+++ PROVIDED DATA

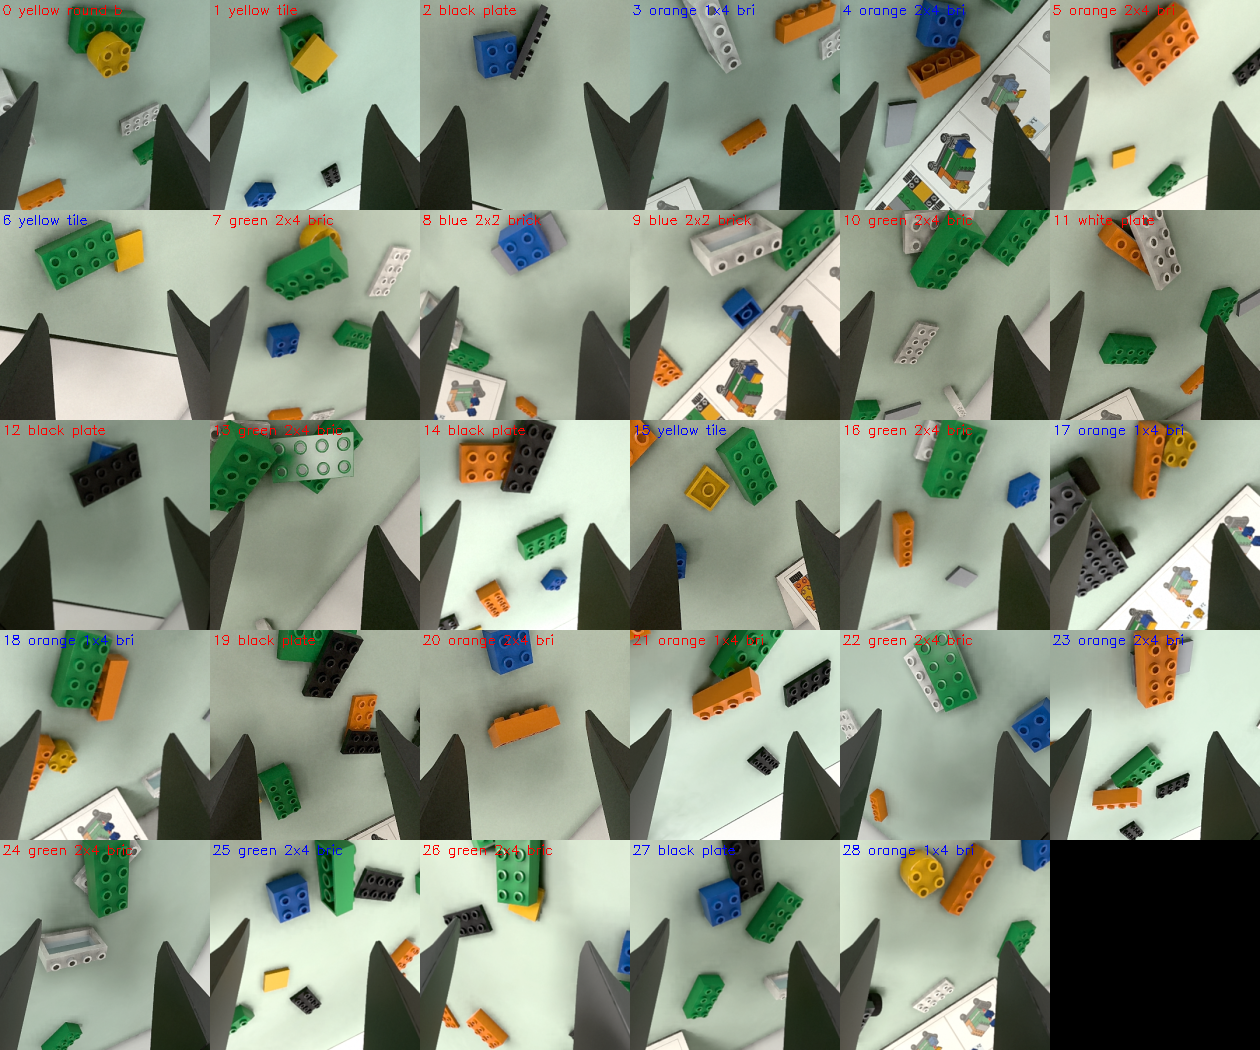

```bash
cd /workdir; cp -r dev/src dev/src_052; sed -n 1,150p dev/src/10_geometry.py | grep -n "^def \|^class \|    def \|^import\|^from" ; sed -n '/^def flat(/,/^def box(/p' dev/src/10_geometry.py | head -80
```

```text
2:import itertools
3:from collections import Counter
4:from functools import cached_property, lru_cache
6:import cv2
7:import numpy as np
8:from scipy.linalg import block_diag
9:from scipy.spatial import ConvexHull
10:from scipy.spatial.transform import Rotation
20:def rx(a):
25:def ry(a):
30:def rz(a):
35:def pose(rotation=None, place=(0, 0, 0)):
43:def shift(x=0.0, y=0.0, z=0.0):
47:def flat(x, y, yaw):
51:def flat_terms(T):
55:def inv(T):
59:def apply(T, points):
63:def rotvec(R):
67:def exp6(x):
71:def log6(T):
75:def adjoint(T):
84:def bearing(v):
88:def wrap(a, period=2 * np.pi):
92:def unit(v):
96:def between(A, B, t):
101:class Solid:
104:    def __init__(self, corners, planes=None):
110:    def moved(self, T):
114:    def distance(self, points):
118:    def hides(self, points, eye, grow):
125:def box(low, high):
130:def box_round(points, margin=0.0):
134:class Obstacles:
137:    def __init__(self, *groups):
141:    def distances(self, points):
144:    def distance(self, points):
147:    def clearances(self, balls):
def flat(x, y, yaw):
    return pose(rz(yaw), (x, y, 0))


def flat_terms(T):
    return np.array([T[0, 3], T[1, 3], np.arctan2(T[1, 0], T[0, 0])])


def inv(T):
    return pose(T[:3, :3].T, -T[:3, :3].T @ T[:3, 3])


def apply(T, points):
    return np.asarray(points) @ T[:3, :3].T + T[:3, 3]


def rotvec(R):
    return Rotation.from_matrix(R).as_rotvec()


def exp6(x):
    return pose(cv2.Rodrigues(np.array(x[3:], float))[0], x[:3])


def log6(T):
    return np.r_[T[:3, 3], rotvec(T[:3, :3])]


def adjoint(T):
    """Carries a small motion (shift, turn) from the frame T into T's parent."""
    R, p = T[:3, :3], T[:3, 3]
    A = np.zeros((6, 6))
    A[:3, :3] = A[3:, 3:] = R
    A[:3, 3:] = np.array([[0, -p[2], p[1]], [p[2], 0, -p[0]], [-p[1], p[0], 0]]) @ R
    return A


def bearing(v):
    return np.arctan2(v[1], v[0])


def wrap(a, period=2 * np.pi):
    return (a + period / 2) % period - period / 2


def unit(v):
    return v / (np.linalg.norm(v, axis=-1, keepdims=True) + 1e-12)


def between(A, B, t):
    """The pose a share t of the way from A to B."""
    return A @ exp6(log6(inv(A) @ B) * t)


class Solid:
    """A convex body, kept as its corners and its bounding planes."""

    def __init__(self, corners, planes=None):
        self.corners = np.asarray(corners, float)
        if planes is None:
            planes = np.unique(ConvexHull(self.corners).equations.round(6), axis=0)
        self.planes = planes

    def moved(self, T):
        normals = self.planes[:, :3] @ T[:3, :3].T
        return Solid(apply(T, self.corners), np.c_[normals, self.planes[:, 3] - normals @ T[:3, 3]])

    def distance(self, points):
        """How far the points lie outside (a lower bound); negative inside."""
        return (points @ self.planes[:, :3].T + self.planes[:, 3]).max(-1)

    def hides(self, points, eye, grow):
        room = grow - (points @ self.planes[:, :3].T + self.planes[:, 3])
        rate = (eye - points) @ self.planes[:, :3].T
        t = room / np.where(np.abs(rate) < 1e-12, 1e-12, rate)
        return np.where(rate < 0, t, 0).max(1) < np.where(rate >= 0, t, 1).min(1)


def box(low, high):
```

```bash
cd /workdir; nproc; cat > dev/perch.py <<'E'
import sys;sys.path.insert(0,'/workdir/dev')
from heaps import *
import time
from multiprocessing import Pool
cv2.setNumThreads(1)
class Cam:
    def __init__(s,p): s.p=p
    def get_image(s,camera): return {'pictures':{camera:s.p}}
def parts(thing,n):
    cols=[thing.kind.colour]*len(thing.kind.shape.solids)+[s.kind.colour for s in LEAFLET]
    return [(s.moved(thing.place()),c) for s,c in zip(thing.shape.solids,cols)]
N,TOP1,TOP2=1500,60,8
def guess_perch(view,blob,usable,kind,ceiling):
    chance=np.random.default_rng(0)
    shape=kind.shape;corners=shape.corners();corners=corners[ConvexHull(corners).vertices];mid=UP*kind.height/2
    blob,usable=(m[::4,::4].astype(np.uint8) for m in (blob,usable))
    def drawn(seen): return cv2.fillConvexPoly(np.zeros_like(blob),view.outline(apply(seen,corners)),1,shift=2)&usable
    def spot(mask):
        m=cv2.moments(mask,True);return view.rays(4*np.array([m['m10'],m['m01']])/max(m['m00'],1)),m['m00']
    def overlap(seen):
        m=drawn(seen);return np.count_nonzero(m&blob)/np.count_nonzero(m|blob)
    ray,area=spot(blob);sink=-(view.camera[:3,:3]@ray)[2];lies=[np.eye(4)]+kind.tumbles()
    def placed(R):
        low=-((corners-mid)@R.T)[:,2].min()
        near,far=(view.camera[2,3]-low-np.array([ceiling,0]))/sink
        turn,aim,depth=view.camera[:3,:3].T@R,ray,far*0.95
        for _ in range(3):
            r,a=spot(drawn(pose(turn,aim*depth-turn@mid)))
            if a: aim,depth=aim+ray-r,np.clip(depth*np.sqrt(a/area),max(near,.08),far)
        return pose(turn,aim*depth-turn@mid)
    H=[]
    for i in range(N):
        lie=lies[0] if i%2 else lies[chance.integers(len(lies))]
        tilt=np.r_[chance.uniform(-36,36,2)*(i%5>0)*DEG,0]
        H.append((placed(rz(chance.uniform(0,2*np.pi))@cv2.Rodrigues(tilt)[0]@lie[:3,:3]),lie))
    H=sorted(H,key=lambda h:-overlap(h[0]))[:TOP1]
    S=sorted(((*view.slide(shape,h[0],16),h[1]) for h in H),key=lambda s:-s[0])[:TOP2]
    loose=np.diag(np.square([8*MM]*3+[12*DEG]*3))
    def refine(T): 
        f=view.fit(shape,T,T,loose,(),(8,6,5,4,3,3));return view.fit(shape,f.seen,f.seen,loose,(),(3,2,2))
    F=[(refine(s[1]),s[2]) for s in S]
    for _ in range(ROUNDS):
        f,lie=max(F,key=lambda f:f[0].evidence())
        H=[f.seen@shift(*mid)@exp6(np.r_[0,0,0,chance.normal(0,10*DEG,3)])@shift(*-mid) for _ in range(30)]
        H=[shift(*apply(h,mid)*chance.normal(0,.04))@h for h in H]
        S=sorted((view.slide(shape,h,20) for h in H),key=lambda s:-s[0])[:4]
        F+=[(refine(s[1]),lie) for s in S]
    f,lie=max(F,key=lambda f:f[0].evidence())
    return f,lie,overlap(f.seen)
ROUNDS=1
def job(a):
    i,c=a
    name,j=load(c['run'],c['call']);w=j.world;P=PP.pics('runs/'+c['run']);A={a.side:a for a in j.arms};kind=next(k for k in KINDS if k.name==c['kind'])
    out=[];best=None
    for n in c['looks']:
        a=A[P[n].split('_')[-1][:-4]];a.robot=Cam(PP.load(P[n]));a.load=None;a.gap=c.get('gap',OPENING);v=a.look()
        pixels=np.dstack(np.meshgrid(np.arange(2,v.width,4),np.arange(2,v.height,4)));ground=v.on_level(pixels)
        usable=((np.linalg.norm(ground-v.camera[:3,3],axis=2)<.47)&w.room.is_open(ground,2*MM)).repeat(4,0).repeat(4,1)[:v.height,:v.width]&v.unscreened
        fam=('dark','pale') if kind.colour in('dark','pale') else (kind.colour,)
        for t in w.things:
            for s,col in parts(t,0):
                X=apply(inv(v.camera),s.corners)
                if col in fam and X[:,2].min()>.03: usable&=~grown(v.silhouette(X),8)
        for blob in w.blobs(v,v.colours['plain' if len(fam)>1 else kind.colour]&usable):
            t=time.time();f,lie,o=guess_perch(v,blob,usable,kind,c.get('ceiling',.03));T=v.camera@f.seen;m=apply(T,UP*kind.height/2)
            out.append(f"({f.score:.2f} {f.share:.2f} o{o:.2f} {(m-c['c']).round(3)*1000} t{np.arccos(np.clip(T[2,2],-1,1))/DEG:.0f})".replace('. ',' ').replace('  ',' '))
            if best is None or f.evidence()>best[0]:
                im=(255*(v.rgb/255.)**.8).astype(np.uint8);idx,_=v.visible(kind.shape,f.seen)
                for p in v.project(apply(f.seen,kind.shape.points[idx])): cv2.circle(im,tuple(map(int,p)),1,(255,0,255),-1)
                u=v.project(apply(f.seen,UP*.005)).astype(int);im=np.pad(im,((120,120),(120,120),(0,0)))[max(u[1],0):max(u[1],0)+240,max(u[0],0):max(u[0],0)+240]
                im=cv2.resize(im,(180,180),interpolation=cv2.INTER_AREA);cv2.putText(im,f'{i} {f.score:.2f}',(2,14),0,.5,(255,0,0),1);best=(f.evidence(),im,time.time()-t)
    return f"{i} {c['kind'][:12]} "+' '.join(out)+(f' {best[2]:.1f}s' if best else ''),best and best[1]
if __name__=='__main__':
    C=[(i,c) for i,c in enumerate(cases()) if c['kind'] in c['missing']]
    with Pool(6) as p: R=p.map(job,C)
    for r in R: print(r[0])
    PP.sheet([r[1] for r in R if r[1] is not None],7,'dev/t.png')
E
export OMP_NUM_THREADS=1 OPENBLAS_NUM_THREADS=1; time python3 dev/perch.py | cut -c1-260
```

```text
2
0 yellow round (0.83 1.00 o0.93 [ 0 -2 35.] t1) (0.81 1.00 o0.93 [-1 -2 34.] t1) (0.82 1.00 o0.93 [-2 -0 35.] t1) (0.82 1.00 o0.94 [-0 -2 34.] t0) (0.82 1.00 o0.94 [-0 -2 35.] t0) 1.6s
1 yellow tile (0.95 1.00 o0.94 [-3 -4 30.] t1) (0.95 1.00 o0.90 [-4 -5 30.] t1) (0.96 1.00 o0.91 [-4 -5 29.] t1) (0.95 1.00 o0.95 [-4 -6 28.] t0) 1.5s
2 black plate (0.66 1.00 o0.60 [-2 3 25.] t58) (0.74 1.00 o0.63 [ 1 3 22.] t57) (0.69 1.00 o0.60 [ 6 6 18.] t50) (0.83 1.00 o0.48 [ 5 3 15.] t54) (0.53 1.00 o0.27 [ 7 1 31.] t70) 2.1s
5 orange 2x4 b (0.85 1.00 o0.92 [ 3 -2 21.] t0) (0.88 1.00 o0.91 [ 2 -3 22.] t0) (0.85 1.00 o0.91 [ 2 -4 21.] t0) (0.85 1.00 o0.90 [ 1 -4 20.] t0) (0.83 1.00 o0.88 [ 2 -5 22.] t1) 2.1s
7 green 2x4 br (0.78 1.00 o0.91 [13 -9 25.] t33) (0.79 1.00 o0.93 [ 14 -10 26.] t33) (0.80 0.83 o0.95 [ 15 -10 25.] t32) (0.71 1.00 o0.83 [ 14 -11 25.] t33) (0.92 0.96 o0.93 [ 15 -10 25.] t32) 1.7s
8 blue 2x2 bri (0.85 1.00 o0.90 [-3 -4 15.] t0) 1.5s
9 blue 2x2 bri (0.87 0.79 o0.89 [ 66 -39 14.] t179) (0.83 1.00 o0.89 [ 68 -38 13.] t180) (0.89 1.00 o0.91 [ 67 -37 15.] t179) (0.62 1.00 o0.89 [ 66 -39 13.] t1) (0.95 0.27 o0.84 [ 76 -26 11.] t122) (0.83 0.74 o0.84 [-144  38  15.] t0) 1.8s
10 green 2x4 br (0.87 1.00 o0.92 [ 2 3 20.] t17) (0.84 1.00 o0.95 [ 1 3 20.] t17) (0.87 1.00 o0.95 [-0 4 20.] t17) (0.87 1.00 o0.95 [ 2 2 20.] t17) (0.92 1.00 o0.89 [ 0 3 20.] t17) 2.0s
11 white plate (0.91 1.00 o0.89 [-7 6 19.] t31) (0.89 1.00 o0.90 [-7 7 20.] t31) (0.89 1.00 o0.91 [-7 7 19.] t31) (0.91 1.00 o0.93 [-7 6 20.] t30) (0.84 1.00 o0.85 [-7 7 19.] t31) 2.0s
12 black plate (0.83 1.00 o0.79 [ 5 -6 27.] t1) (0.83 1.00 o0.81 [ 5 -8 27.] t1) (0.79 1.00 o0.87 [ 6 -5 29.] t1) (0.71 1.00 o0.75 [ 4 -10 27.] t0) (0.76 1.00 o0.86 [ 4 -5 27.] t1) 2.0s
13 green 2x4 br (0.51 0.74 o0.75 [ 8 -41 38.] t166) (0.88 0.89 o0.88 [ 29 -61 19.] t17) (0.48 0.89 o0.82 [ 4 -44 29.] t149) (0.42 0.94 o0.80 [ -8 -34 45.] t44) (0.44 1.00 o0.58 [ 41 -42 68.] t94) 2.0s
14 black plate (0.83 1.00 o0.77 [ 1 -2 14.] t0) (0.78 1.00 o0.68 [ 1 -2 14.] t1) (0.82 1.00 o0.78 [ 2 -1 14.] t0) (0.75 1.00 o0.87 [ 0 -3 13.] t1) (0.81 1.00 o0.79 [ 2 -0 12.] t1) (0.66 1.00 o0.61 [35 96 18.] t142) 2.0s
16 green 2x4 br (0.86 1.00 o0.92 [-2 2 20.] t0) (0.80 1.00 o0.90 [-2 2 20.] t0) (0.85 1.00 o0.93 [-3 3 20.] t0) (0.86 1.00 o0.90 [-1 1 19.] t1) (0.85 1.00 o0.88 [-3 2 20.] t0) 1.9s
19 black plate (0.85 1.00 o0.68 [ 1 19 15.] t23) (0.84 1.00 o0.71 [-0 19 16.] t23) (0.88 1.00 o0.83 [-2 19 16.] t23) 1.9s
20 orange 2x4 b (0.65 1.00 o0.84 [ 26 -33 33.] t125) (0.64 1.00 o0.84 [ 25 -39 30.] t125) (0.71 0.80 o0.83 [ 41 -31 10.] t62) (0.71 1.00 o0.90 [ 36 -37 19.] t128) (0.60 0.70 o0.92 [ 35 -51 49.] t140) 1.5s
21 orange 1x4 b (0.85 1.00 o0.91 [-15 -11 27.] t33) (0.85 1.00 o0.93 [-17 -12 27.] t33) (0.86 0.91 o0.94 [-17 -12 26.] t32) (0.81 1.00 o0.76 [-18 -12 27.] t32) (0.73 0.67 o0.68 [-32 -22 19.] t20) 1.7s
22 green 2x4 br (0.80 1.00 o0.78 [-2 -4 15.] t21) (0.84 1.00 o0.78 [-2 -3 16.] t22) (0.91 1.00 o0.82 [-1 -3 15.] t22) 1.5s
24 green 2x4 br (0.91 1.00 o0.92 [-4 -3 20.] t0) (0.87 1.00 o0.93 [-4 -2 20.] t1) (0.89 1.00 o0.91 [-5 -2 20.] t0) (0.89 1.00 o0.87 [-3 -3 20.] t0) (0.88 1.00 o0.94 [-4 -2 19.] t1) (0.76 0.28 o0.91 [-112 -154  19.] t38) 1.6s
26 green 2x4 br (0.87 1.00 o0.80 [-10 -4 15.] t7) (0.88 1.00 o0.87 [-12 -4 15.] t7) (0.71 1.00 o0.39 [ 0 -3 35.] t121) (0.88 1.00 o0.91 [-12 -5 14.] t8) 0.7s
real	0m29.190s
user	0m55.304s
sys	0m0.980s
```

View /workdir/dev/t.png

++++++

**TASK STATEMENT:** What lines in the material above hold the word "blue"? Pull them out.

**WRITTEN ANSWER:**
8 blue 2x2 bri (0.85 1.00 o0.90 [-3 -4 15.] t0) 1.5s
9 blue 2x2 bri (0.87 0.79 o0.89 [ 66 -39 14.] t179) (0.83 1.00 o0.89 [ 68 -38 13.] t180) (0.89 1.00 o0.91 [ 67 -37 15.] t179) (0.62 1.00 o0.89 [ 66 -39 13.] t1) (0.95 0.27 o0.84 [ 76 -26 11.] t122) (0.83 0.74 o0.84 [-144  38  15.] t0) 1.8s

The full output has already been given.